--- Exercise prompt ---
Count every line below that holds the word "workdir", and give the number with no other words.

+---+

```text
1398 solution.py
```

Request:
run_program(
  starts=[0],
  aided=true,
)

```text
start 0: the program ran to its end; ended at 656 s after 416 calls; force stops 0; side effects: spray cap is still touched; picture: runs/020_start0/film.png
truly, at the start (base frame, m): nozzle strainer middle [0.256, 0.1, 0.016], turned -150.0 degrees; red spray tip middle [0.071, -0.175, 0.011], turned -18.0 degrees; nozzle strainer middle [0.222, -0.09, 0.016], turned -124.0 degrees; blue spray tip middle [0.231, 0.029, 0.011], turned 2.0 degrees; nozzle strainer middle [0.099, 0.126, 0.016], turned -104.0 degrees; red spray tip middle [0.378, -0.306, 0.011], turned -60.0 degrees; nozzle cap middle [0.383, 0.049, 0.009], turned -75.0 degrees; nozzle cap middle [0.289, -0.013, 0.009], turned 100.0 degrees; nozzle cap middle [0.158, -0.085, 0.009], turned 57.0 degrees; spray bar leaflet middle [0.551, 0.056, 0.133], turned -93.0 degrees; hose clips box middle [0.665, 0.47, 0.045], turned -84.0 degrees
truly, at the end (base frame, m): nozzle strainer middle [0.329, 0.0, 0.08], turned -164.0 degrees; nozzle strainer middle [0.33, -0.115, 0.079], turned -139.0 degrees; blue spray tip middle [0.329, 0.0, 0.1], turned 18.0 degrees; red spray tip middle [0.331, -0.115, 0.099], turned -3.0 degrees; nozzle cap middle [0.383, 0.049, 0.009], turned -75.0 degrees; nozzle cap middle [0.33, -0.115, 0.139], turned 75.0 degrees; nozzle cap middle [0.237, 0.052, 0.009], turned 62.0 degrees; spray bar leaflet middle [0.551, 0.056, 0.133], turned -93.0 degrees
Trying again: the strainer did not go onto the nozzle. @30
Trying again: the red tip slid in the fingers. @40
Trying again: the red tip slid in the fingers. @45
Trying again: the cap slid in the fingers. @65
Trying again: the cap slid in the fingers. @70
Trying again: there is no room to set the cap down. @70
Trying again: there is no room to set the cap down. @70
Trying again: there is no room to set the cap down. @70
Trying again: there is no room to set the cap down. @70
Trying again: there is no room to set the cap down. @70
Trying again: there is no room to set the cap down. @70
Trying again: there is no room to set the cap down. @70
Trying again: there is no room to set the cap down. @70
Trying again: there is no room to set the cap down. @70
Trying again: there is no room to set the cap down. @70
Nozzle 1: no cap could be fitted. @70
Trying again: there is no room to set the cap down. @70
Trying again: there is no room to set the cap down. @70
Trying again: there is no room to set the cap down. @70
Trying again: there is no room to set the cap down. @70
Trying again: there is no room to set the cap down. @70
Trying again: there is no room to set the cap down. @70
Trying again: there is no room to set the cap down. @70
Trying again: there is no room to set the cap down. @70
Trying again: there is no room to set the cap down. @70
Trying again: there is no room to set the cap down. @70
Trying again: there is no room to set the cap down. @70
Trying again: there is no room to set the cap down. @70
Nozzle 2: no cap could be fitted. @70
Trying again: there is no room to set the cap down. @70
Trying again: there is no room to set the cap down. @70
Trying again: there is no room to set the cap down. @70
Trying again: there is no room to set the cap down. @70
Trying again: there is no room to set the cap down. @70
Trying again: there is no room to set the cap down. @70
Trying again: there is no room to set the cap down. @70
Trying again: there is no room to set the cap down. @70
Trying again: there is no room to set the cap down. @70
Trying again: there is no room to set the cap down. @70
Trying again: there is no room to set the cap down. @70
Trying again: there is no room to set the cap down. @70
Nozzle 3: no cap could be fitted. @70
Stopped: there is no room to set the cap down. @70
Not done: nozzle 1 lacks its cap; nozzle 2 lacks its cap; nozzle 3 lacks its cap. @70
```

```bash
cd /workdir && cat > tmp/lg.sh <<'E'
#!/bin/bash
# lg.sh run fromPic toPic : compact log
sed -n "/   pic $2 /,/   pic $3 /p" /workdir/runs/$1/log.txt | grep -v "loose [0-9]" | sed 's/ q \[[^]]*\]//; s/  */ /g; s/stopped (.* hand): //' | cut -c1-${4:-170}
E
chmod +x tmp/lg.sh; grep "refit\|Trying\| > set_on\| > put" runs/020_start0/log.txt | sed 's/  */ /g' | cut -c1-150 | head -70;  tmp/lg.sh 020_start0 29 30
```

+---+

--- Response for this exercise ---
2